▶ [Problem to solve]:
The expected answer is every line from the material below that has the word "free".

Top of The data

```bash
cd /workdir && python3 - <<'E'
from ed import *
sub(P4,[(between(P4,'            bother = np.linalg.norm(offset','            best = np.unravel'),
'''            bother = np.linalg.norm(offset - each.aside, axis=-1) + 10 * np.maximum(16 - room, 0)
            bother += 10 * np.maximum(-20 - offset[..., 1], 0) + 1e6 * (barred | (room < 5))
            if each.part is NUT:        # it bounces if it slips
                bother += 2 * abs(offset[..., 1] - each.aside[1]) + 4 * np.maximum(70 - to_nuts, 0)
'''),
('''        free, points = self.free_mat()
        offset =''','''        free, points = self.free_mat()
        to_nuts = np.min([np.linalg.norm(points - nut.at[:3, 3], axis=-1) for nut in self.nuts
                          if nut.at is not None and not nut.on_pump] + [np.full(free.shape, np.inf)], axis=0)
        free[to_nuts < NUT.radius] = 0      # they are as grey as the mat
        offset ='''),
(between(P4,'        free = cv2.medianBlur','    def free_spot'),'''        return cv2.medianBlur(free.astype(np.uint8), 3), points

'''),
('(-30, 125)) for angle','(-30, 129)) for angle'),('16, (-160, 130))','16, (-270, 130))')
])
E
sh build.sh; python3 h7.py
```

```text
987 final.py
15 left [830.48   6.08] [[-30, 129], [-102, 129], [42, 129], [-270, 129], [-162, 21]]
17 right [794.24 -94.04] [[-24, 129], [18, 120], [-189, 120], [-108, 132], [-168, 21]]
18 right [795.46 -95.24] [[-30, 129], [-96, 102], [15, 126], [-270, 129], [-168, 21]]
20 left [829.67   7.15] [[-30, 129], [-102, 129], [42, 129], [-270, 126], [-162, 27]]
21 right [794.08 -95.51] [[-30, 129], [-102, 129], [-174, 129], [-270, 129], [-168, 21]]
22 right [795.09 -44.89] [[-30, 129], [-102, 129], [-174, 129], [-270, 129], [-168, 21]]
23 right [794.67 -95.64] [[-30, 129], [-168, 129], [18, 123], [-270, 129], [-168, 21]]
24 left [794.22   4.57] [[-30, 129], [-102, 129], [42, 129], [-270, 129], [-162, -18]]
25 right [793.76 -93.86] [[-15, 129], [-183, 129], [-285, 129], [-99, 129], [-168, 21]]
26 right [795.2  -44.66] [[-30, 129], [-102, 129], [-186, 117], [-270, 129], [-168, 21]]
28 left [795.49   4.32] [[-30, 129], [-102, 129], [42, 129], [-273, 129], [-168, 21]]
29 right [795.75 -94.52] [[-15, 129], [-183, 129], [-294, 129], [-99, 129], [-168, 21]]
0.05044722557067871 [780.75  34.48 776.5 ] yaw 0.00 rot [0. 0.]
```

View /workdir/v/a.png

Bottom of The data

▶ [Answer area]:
('''        free, points = self.free_mat()
        offset =''','''        free, points = self.free_mat()
                          if nut.at is not None and not nut.on_pump] + [np.full(free.shape, np.inf)], axis=0)
        free[to_nuts < NUT.radius] = 0      # they are as grey as the mat
(between(P4,'        free = cv2.medianBlur','    def free_spot'),'''        return cv2.medianBlur(free.astype(np.uint8), 3), points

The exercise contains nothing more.